Compost containers are bin or bucket-shaped containers that are used for turning used organic waste, such as scrap food, peelings, used soil, and plant matter into rich, fertile humus, otherwise known as compost.
A typical composter will be open-bottomed and sit on the ground in direct contact with the earth. This allows nature to come in – in the form of earthworms, etc, and get to work on breaking down the organic matter into a rich and highly nutritious compound that you can use in your garden.
Great for the Ecosystem!
Composting is a fantastic way to recycle organic waste and keep it out of polluting landfill sites, benefiting you, your wallet, and the ecosystem. Depending on how you do it, you can have some fantastic organic compost in as little as a few months.
When you compost correctly, you will end up with a very rich, dark soil-like material that smells sweet, and will do wonders for your plants.
In order to make compost the rules are quite simple:
* Anything that is/was living will compost.
* Try to strike a 50/50 balance between greens and browns.
* The softer the material, the quicker it will compost – grass clippings, for example, are great. Woody plant matter will take more time but will eventually be broken down.
* Cutting it up or shredding it before adding it to compost containers helps immensely.
* You can also add cardboard, paper, egg boxes as well as just about all of your kitchen scraps.
We should point out here that you don’t actually need a container, as compost can be made in a pile with a polythene sheet over it; however, they do make things much more neat and tidy and are a huge advantage if you have limited space.
Our New Composter
The picture here on the left shows the tiny area of our garden behind our potting shed. It is the only part of our garden that isn’t cemented or concreted over. For the past few years we have thought that this would be a perfect location for a compost container, so this year we decided to go for it, clear the area, and install one!
In the next picture, you can see the composter we recently installed in our garden. We were very limited by the amount of space we had available, but as you can see, it utilizes what would have otherwise continued to be a “dumping ground” for disused pots and containers. Now it is a highly useful and productive area.
This was the largest Composting bin we could find – note how perfectly it fits! This was a lucky bonus, as we’d only measured by eye when we brought it!
We had many pots full of compacted old soil and compost from previous years that we wanted to get rid of, so we were pouring the old soil into the composter along with green waste to get it started – a bad mistake which we have subsequently rectified.
It only ‘worked’ in so much as it gave us a place to dump the old soil and compost while we sorted out the garden and pots, but there was no way the correct composting ‘rotting’ process could even begin to take place with all that soil in there.
Once we had filled up the raised beds with compost, soil, and vermiculite, we were left with a number of large heavy-duty bags, so we opened the hatch at the bottom of the composter and dug out all the old soil, and bagged it up using those bags.
The old soil/compost we dug out from the composter is actually not that bad.
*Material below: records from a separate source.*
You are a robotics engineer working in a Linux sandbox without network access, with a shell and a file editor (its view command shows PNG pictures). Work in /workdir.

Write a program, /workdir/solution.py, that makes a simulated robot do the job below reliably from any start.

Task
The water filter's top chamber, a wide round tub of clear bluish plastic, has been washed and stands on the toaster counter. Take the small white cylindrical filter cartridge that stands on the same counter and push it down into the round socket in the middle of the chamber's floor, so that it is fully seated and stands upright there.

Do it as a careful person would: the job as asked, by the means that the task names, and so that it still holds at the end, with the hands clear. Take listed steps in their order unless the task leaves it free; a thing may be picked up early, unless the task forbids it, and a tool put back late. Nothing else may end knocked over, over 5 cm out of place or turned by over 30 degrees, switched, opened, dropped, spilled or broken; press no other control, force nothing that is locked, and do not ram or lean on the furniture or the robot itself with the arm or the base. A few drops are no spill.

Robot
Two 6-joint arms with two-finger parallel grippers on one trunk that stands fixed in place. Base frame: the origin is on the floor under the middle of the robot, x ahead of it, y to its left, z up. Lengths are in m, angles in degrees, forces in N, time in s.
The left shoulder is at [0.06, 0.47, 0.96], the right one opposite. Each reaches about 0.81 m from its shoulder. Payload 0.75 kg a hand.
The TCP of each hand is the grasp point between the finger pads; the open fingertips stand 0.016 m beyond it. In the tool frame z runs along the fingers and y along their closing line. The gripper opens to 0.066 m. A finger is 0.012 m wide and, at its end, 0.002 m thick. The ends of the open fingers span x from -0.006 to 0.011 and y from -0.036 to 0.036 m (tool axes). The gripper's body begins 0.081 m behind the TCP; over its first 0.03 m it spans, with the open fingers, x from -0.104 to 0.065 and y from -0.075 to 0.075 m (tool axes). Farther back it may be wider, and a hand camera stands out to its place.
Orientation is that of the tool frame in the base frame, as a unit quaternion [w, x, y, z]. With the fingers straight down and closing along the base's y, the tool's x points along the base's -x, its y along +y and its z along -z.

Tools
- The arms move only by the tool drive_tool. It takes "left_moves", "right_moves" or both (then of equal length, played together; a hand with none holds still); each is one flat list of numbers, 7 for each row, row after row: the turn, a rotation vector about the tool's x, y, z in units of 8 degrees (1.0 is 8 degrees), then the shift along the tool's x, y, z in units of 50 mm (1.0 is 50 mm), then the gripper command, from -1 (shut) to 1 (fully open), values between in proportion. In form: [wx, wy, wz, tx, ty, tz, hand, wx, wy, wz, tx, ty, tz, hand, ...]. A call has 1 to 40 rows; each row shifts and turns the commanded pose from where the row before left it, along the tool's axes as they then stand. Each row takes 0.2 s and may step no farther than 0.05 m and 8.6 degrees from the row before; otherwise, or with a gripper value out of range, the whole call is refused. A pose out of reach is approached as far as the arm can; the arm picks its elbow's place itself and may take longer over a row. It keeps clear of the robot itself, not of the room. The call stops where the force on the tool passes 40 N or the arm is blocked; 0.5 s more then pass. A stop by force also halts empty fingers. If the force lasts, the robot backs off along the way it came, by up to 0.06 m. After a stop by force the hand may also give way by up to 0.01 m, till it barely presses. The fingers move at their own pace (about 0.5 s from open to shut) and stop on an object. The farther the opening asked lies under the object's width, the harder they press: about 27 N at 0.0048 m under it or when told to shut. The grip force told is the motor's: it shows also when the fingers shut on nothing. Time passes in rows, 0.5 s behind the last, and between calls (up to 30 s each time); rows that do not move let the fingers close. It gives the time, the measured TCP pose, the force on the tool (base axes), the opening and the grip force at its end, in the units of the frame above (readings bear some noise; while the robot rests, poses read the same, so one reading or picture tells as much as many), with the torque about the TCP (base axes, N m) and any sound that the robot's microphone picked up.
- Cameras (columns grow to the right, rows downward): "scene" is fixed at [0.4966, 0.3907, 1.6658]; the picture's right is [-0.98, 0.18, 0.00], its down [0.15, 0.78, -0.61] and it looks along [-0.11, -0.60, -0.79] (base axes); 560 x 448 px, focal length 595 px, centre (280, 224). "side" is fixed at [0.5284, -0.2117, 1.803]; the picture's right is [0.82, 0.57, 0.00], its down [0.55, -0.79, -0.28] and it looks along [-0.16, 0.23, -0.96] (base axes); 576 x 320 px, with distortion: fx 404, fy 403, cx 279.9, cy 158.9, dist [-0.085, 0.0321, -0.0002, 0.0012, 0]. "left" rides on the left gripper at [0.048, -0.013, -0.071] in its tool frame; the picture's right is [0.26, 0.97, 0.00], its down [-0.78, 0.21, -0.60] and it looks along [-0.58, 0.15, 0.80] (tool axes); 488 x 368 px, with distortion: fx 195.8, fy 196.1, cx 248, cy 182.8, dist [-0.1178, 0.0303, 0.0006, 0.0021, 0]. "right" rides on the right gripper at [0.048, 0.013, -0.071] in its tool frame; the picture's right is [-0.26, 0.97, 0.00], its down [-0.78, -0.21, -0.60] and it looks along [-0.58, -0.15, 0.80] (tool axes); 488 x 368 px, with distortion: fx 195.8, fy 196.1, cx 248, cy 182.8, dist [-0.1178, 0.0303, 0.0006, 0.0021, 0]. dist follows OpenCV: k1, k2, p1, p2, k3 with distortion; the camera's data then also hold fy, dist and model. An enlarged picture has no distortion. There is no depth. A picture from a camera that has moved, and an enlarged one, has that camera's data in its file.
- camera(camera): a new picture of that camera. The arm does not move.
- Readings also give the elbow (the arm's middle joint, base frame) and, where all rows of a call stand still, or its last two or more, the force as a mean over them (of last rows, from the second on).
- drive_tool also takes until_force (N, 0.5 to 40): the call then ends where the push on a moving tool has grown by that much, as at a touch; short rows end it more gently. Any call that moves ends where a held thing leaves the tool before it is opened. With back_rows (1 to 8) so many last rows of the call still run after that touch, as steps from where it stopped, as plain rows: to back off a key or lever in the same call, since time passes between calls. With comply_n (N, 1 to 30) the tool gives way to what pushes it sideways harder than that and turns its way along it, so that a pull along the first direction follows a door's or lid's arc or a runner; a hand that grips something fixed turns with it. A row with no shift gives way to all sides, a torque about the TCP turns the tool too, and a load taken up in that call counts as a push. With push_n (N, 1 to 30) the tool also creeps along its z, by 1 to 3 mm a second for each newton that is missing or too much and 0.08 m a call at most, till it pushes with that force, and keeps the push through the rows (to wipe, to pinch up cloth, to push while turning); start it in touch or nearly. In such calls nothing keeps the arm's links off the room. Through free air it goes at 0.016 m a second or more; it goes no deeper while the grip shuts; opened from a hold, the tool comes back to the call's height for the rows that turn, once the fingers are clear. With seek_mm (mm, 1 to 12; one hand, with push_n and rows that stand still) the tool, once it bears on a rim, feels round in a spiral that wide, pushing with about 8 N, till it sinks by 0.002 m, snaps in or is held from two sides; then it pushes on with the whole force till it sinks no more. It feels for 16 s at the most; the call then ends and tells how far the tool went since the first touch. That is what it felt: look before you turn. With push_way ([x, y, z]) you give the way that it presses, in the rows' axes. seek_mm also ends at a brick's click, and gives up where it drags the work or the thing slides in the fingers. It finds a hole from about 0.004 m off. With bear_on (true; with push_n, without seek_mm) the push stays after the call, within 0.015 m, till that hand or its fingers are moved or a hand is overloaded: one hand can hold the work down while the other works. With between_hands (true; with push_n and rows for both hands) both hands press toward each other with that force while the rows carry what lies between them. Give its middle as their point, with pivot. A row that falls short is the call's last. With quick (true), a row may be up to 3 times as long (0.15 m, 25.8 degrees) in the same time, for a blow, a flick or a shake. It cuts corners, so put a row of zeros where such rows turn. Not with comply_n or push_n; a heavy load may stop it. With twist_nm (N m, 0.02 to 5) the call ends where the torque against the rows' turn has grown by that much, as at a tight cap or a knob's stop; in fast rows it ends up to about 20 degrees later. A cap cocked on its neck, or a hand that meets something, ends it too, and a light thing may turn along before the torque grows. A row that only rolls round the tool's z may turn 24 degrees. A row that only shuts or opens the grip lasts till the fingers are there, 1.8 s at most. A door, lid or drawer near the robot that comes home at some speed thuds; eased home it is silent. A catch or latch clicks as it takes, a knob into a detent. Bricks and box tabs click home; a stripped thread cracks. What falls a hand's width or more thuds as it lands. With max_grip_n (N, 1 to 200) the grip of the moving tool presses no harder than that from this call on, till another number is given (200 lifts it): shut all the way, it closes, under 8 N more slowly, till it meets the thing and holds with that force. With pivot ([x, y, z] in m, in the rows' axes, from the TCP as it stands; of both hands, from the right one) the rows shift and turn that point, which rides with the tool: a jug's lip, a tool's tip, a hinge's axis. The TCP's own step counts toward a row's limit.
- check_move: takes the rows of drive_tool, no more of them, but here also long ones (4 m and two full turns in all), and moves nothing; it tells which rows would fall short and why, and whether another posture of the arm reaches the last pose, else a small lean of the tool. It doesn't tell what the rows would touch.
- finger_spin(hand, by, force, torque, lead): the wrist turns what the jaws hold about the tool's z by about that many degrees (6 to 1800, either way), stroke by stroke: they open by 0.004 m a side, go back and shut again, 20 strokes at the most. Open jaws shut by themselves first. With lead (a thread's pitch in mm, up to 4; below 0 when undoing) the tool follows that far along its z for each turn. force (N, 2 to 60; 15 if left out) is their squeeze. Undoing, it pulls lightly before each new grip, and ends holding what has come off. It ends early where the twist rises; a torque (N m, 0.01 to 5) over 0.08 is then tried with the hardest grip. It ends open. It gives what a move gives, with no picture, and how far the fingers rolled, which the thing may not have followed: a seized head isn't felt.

We were originally intending to get rid of it, but we may just add some manure to the bags, mix it all up, seal the bags and let them sit behind the shed for a year – hopefully, by next year they will be useable.
Nowadays, all we are putting into the compost container is kitchen scraps and old plants with just the occasional handful of old soil and sawdust. The key is to only put things that are uncooked and are unprocessed in there. We suspect in the autumn, It will be filled to the brim with the remains of the annual plants we have been growing this year. The composting process should now have a good chance to get started and this time next year, we’re hoping to have some excellent nutrient-rich compost to mix into the garden.